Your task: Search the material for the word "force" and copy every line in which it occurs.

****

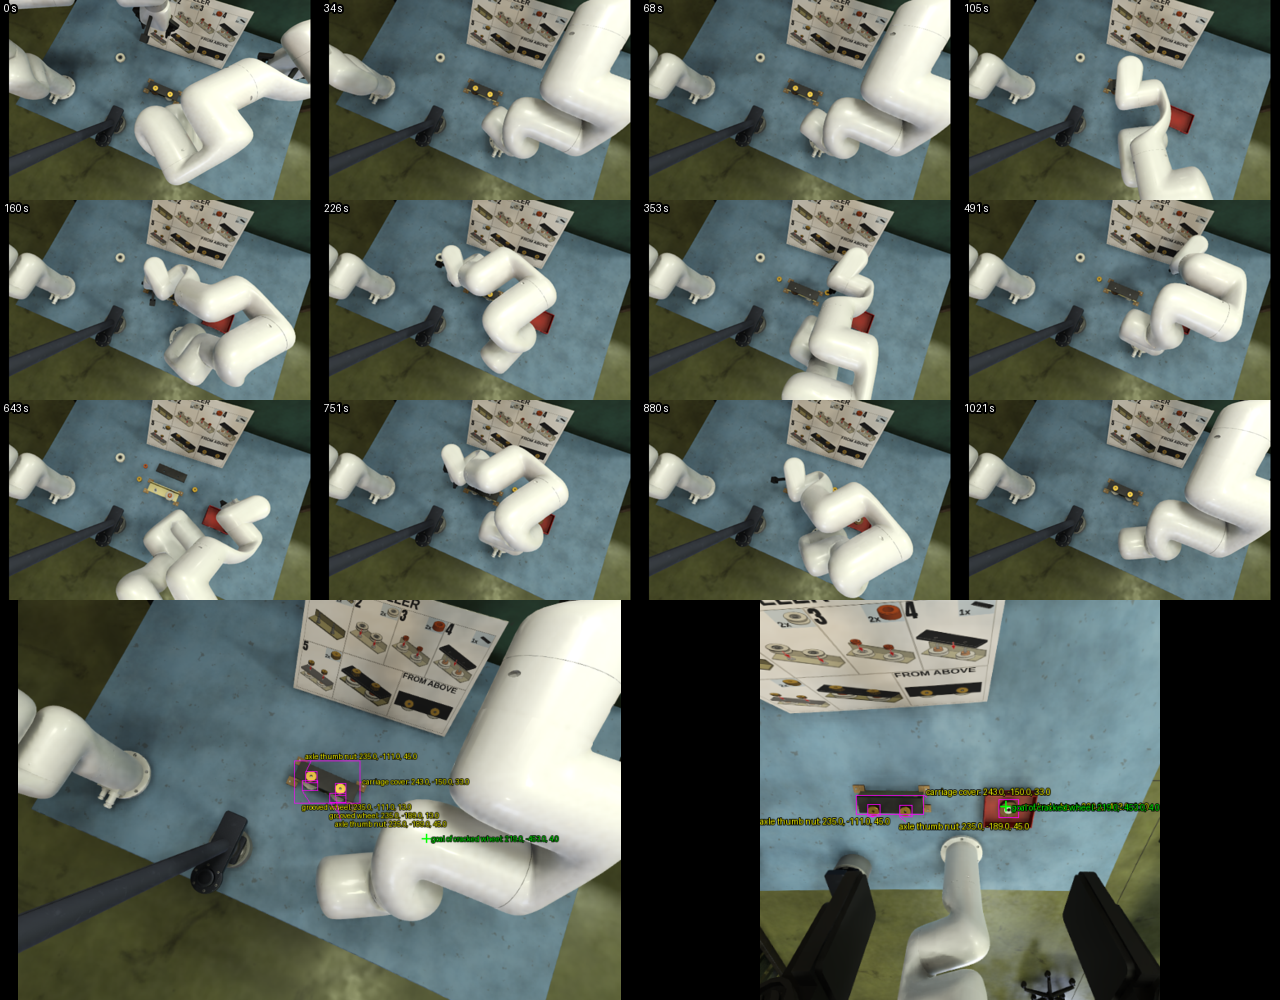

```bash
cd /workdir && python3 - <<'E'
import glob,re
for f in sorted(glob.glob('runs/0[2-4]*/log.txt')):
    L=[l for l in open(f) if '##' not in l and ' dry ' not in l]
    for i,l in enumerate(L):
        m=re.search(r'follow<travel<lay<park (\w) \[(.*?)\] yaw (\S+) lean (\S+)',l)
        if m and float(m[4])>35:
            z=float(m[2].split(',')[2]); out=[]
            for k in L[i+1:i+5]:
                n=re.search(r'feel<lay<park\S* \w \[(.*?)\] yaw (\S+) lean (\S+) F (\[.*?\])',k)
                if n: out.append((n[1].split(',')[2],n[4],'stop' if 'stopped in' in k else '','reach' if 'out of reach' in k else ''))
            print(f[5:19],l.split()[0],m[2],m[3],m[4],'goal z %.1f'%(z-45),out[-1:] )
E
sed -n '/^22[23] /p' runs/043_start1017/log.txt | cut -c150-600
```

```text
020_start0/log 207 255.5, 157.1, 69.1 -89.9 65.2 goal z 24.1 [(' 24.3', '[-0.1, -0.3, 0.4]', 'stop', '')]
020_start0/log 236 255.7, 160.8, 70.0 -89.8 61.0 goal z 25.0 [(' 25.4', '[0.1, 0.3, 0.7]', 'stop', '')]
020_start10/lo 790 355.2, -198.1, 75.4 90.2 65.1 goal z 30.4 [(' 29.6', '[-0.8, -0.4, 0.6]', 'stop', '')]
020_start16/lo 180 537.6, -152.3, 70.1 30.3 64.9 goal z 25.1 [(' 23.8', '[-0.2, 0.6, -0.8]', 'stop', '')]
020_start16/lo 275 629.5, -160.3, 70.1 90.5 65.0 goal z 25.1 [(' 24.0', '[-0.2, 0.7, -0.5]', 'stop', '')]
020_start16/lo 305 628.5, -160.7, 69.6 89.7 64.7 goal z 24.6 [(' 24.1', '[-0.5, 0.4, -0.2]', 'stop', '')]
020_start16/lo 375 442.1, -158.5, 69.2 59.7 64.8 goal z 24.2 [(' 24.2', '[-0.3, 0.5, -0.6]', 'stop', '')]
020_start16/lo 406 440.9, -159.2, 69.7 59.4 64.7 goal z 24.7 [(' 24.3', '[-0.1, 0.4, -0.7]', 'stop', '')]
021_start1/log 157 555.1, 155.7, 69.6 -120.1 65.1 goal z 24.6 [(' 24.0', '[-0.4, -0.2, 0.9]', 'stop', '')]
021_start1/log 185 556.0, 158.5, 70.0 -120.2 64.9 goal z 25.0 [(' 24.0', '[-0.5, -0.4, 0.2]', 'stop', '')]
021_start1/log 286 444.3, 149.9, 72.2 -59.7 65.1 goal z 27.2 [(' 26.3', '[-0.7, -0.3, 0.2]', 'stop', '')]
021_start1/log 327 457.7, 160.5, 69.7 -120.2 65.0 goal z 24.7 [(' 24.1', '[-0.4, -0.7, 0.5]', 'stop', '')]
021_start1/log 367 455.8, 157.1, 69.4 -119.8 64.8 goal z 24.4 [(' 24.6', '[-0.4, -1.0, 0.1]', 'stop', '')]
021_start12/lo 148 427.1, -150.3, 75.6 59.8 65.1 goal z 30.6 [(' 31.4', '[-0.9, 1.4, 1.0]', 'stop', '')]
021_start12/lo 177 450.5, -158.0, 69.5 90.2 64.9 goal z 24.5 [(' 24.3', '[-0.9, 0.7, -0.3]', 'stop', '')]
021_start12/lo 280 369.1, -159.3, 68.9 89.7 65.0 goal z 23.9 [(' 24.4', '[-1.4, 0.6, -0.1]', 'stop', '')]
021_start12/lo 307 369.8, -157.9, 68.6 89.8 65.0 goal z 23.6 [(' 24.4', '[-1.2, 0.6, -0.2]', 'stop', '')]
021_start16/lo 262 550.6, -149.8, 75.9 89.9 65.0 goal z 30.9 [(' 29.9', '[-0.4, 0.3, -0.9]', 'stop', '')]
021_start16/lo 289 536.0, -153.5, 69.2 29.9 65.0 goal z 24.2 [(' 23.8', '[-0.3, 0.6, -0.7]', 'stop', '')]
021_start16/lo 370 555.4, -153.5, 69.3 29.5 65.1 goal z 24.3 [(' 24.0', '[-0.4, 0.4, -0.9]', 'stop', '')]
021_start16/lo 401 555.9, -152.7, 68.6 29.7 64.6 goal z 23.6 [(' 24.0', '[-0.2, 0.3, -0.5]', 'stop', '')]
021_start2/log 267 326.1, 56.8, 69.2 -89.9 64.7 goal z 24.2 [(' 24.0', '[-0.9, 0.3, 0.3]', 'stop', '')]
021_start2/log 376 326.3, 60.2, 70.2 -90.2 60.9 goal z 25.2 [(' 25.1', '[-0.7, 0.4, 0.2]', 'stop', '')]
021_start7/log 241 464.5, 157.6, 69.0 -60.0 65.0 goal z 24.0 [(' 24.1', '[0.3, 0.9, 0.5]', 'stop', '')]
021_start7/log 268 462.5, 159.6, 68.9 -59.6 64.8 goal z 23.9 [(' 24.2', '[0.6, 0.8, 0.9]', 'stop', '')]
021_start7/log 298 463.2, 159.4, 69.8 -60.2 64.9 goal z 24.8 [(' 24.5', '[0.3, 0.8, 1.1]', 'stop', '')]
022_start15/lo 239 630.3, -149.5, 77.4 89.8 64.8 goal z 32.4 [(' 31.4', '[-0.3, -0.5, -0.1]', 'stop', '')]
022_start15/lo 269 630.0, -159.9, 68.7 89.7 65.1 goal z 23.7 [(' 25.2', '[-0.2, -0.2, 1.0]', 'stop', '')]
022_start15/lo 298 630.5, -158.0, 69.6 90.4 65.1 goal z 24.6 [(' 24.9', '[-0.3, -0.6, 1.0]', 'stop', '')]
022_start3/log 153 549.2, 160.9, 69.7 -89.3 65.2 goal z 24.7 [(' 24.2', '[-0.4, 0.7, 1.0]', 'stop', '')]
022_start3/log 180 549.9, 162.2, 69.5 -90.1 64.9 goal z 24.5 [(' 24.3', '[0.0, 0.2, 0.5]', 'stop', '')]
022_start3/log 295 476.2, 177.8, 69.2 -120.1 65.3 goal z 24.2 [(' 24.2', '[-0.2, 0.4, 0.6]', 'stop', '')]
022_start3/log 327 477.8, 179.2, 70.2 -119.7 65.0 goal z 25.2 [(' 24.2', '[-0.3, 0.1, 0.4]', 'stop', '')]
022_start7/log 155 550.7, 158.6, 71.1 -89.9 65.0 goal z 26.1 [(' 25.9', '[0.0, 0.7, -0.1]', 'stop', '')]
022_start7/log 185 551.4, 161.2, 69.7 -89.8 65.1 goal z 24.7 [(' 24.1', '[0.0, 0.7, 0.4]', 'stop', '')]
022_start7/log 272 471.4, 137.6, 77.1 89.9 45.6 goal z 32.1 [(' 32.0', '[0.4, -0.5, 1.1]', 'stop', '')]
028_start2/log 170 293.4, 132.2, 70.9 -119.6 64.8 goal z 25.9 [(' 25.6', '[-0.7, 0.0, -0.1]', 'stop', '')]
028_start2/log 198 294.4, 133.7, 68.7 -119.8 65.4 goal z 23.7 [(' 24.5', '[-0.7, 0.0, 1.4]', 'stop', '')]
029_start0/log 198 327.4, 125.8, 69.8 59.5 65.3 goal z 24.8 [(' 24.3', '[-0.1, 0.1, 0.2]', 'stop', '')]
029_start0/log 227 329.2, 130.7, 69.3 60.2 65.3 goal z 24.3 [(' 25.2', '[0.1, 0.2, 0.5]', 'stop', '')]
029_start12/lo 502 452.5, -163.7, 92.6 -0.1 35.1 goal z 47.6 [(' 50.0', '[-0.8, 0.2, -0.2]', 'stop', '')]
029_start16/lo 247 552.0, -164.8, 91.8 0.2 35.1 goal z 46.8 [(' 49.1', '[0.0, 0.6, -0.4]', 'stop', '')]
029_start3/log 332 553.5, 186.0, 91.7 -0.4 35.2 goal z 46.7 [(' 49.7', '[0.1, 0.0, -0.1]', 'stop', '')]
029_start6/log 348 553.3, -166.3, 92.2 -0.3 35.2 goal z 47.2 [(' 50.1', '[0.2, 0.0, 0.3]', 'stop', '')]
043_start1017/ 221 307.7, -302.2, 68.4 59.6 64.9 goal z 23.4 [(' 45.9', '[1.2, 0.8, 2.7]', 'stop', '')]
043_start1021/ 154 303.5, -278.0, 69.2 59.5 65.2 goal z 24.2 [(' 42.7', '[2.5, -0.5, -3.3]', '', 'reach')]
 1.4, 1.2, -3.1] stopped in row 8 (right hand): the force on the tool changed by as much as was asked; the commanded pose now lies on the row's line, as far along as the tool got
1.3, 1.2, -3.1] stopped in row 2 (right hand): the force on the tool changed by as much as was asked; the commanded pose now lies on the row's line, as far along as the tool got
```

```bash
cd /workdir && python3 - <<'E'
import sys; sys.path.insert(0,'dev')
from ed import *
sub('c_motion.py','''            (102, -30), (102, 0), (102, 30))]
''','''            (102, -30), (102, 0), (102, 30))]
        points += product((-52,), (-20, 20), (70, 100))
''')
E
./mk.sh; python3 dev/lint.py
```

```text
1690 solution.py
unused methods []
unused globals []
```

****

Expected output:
 1.4, 1.2, -3.1] stopped in row 8 (right hand): the force on the tool changed by as much as was asked; the commanded pose now lies on the row's line, as far along as the tool got
1.3, 1.2, -3.1] stopped in row 2 (right hand): the force on the tool changed by as much as was asked; the commanded pose now lies on the row's line, as far along as the tool got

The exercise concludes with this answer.